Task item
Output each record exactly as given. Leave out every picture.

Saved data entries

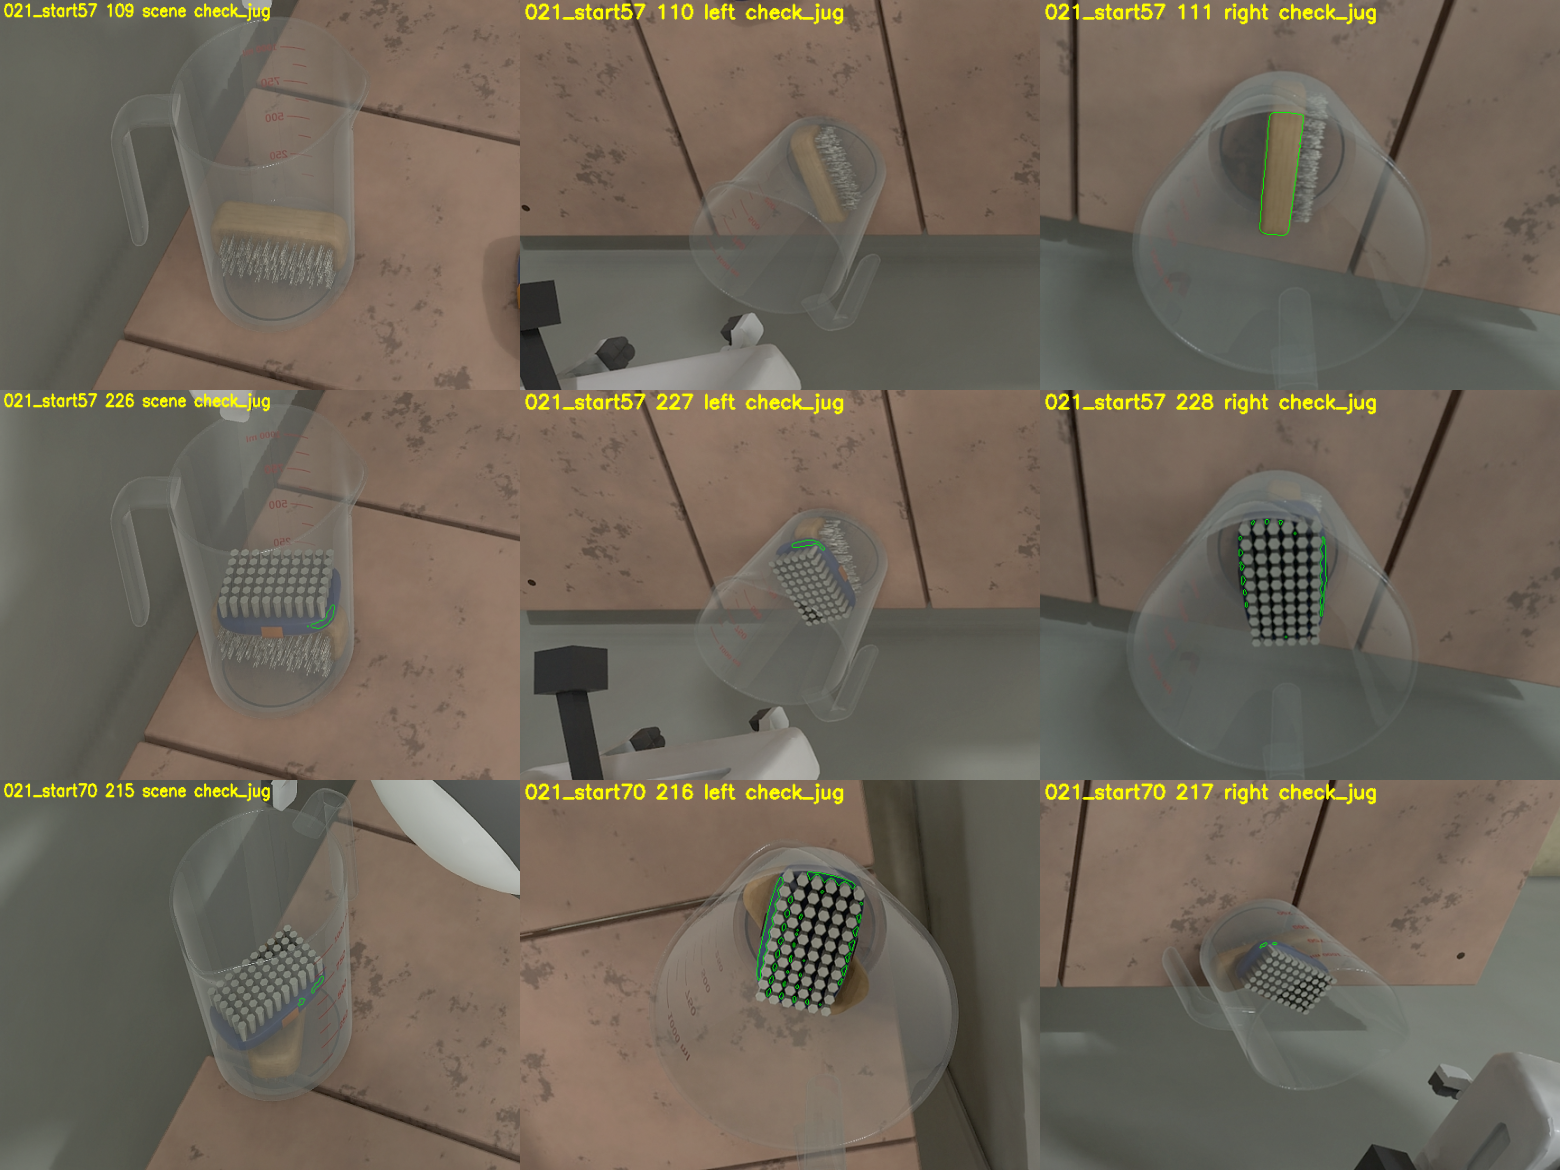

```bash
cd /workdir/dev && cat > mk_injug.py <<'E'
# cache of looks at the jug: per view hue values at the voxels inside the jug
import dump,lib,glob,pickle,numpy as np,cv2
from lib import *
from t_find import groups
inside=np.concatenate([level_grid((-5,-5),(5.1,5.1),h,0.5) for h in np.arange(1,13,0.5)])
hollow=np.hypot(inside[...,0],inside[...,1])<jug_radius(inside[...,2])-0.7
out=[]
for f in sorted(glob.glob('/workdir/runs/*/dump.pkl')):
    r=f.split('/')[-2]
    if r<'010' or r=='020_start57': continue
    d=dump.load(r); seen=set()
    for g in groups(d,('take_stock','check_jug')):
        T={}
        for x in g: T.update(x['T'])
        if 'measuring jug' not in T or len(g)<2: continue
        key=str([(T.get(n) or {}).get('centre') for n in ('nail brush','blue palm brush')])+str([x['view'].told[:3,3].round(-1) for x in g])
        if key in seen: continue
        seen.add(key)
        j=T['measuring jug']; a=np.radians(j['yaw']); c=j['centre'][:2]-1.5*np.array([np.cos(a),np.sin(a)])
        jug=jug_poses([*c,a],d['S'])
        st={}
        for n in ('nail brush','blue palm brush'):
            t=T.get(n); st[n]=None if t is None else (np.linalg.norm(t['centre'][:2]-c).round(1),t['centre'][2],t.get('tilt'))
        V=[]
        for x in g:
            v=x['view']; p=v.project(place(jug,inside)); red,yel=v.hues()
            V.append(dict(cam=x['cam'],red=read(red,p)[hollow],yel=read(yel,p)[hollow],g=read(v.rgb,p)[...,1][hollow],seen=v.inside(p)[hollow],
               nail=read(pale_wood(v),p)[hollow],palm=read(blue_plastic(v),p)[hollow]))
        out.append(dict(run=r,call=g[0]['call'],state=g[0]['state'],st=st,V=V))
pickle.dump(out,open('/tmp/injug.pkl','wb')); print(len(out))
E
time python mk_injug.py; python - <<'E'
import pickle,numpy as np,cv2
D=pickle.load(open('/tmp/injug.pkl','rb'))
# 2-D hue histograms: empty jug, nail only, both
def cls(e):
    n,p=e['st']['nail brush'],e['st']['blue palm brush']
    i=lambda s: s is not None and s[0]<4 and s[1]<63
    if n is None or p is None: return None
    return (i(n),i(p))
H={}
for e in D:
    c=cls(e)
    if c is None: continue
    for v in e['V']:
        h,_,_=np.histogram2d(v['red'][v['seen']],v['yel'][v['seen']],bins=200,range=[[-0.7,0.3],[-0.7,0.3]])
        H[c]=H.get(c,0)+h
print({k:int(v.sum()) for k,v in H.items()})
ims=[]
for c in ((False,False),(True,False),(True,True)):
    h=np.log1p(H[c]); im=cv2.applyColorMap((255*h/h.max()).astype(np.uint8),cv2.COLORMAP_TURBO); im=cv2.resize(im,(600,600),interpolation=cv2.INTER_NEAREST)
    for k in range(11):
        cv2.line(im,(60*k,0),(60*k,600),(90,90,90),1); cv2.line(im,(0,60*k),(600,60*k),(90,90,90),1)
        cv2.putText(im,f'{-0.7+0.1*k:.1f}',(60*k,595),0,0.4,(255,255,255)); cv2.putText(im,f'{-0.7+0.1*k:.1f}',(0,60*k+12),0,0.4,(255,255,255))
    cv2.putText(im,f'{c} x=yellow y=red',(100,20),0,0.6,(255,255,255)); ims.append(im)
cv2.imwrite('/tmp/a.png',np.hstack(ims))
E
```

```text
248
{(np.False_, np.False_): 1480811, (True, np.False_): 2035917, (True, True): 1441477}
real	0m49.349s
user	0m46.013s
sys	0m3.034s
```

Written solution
```bash
cd /workdir/dev && cat > mk_injug.py <<'E'
# cache of looks at the jug: per view hue values at the voxels inside the jug
import dump,lib,glob,pickle,numpy as np,cv2
from lib import *
from t_find import groups
inside=np.concatenate([level_grid((-5,-5),(5.1,5.1),h,0.5) for h in np.arange(1,13,0.5)])
hollow=np.hypot(inside[...,0],inside[...,1])<jug_radius(inside[...,2])-0.7
out=[]
for f in sorted(glob.glob('/workdir/runs/*/dump.pkl')):
    r=f.split('/')[-2]
    if r<'010' or r=='020_start57': continue
    d=dump.load(r); seen=set()
    for g in groups(d,('take_stock','check_jug')):
        T={}
        for x in g: T.update(x['T'])
        if 'measuring jug' not in T or len(g)<2: continue
        key=str([(T.get(n) or {}).get('centre') for n in ('nail brush','blue palm brush')])+str([x['view'].told[:3,3].round(-1) for x in g])
        if key in seen: continue
        seen.add(key)
        j=T['measuring jug']; a=np.radians(j['yaw']); c=j['centre'][:2]-1.5*np.array([np.cos(a),np.sin(a)])
        jug=jug_poses([*c,a],d['S'])
        st={}
        for n in ('nail brush','blue palm brush'):
            t=T.get(n); st[n]=None if t is None else (np.linalg.norm(t['centre'][:2]-c).round(1),t['centre'][2],t.get('tilt'))
        V=[]
        for x in g:
            v=x['view']; p=v.project(place(jug,inside)); red,yel=v.hues()
            V.append(dict(cam=x['cam'],red=read(red,p)[hollow],yel=read(yel,p)[hollow],g=read(v.rgb,p)[...,1][hollow],seen=v.inside(p)[hollow],
               nail=read(pale_wood(v),p)[hollow],palm=read(blue_plastic(v),p)[hollow]))
        out.append(dict(run=r,call=g[0]['call'],state=g[0]['state'],st=st,V=V))
pickle.dump(out,open('/tmp/injug.pkl','wb')); print(len(out))
E
time python mk_injug.py; python - <<'E'
import pickle,numpy as np,cv2
D=pickle.load(open('/tmp/injug.pkl','rb'))
# 2-D hue histograms: empty jug, nail only, both
def cls(e):
    n,p=e['st']['nail brush'],e['st']['blue palm brush']
    i=lambda s: s is not None and s[0]<4 and s[1]<63
    if n is None or p is None: return None
    return (i(n),i(p))
H={}
for e in D:
    c=cls(e)
    if c is None: continue
    for v in e['V']:
        h,_,_=np.histogram2d(v['red'][v['seen']],v['yel'][v['seen']],bins=200,range=[[-0.7,0.3],[-0.7,0.3]])
        H[c]=H.get(c,0)+h
print({k:int(v.sum()) for k,v in H.items()})
ims=[]
for c in ((False,False),(True,False),(True,True)):
    h=np.log1p(H[c]); im=cv2.applyColorMap((255*h/h.max()).astype(np.uint8),cv2.COLORMAP_TURBO); im=cv2.resize(im,(600,600),interpolation=cv2.INTER_NEAREST)
    for k in range(11):
        cv2.line(im,(60*k,0),(60*k,600),(90,90,90),1); cv2.line(im,(0,60*k),(600,60*k),(90,90,90),1)
        cv2.putText(im,f'{-0.7+0.1*k:.1f}',(60*k,595),0,0.4,(255,255,255)); cv2.putText(im,f'{-0.7+0.1*k:.1f}',(0,60*k+12),0,0.4,(255,255,255))
    cv2.putText(im,f'{c} x=yellow y=red',(100,20),0,0.6,(255,255,255)); ims.append(im)
cv2.imwrite('/tmp/a.png',np.hstack(ims))
E
```

```text
248
{(np.False_, np.False_): 1480811, (True, np.False_): 2035917, (True, True): 1441477}
real	0m49.349s
user	0m46.013s
sys	0m3.034s
```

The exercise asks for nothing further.